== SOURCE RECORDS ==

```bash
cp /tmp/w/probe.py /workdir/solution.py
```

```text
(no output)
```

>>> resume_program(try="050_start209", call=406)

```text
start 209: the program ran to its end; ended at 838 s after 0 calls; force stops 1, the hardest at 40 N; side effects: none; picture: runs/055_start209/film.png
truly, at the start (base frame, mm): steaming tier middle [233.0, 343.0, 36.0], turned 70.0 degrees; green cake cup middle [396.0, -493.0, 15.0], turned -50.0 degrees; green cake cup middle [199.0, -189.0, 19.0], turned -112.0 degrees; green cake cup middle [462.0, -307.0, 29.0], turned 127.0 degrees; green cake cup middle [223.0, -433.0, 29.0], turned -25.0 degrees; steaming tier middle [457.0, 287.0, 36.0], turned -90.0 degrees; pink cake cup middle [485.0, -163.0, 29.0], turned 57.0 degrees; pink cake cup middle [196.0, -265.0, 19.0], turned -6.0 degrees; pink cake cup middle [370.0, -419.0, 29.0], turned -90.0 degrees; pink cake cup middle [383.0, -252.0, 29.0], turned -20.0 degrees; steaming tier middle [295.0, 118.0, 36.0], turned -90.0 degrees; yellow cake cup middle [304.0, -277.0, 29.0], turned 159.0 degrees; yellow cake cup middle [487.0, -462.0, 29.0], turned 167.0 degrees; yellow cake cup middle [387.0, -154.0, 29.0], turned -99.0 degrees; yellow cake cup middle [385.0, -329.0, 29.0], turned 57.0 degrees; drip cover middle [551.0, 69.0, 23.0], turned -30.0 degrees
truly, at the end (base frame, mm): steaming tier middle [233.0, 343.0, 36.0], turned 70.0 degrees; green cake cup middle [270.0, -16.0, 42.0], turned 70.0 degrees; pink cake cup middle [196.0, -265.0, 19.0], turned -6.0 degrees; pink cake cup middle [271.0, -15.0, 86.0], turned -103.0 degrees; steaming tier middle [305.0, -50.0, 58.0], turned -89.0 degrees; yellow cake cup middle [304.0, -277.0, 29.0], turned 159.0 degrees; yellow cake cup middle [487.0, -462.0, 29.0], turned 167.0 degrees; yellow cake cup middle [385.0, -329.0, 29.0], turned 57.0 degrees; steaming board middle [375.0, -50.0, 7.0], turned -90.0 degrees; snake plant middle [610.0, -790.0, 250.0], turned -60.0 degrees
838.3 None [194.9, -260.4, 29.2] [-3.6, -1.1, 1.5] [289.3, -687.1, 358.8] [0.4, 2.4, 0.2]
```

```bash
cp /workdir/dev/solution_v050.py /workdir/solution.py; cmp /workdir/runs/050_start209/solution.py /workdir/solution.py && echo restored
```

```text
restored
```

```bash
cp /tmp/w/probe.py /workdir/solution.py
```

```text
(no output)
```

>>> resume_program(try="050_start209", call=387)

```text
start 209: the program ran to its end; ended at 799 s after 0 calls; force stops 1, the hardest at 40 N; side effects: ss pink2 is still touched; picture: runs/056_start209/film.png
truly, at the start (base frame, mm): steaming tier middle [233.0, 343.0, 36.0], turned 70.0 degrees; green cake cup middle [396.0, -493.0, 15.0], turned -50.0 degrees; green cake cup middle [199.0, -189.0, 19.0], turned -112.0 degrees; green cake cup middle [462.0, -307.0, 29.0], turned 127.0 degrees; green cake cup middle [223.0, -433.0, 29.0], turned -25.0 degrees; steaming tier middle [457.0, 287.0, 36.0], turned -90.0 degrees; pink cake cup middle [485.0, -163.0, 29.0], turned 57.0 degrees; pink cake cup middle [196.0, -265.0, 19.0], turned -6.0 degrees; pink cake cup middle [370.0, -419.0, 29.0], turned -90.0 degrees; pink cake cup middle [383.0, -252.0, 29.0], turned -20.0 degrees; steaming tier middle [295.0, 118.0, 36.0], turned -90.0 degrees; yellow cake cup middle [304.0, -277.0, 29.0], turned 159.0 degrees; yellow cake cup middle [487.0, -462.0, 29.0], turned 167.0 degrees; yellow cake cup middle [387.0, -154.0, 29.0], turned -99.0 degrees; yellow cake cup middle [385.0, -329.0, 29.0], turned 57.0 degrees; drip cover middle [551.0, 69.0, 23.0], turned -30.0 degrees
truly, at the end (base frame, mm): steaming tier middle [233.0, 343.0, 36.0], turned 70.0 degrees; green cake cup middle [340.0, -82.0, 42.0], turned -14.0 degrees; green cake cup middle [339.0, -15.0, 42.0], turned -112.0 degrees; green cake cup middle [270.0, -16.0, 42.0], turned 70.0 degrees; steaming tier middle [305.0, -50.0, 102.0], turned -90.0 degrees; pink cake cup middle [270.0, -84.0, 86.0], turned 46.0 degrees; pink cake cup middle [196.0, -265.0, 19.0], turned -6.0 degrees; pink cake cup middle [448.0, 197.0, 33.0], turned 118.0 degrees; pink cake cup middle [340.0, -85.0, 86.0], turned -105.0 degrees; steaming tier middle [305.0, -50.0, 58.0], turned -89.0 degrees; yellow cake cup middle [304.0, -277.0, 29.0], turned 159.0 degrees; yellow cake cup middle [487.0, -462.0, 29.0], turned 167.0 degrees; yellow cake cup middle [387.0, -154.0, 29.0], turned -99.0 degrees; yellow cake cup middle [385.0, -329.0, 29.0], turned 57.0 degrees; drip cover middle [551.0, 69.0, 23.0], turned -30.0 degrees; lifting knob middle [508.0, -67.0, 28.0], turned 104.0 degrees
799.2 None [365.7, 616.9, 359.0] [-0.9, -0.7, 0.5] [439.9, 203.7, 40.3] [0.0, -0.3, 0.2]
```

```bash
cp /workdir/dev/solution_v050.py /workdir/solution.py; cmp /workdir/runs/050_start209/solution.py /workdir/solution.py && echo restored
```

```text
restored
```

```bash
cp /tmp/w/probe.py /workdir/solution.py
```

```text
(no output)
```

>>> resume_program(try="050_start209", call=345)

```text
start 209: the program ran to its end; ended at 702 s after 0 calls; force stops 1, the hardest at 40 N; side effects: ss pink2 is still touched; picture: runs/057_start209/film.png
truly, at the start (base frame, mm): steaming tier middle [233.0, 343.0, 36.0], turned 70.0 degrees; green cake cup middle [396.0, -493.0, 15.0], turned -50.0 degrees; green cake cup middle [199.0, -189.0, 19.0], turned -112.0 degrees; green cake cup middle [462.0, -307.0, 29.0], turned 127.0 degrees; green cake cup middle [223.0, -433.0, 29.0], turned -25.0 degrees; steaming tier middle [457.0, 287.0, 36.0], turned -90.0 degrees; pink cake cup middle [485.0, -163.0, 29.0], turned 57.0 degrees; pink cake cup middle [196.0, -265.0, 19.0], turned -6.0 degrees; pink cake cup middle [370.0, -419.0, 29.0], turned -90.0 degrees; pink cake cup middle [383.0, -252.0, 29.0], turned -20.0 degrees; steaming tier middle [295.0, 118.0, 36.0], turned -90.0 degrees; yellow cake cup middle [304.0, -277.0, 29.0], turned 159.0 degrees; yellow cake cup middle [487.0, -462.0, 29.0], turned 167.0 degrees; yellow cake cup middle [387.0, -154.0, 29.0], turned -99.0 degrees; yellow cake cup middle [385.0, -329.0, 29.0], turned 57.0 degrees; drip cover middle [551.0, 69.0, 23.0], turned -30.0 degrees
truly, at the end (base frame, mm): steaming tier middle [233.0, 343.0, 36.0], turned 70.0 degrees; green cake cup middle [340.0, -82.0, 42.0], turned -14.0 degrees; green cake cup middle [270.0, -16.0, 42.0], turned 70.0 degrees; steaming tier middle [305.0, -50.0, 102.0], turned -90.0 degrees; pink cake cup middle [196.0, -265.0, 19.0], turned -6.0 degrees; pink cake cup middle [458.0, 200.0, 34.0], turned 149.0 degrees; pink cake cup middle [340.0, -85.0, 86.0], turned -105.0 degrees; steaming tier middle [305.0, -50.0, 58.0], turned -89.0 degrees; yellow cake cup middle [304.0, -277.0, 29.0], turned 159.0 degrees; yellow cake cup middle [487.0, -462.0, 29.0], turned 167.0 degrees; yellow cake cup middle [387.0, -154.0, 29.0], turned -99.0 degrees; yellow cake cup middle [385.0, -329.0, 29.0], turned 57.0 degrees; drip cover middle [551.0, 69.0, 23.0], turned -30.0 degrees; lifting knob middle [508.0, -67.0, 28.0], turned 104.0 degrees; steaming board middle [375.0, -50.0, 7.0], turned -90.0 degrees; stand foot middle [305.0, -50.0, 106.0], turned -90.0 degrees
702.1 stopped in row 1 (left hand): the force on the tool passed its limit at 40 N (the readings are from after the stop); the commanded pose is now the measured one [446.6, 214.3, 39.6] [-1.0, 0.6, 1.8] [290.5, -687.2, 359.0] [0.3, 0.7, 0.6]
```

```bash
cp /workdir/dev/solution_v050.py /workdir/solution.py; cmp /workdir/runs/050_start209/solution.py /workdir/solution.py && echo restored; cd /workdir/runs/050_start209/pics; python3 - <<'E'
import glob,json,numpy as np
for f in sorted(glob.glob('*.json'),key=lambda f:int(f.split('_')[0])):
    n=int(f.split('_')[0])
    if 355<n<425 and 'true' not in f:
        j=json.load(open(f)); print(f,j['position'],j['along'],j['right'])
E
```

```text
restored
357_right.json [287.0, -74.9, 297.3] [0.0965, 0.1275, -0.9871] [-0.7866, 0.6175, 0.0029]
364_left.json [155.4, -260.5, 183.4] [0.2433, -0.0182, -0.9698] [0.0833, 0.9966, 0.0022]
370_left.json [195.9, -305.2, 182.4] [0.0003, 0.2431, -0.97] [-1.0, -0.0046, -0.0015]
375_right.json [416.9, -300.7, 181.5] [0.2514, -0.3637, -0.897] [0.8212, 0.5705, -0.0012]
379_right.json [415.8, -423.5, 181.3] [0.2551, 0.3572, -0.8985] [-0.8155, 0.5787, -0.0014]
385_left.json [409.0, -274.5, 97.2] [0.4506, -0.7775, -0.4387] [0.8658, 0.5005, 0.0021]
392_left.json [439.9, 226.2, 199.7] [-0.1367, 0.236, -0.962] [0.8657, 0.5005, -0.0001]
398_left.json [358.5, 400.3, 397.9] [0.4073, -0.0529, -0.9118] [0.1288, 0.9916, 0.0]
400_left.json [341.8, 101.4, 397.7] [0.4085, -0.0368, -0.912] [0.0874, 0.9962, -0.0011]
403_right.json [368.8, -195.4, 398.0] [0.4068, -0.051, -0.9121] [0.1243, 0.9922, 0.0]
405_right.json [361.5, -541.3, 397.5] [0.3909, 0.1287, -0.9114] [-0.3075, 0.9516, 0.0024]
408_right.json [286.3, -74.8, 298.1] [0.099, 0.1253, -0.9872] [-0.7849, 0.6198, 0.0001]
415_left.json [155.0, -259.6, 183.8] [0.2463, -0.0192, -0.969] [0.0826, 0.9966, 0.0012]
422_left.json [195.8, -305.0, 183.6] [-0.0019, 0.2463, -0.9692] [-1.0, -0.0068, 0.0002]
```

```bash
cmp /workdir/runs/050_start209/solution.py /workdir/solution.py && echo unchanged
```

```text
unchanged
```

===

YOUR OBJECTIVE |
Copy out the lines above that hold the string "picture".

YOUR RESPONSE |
start 209: the program ran to its end; ended at 838 s after 0 calls; force stops 1, the hardest at 40 N; side effects: none; picture: runs/055_start209/film.png
start 209: the program ran to its end; ended at 799 s after 0 calls; force stops 1, the hardest at 40 N; side effects: ss pink2 is still touched; picture: runs/056_start209/film.png
start 209: the program ran to its end; ended at 702 s after 0 calls; force stops 1, the hardest at 40 N; side effects: ss pink2 is still touched; picture: runs/057_start209/film.png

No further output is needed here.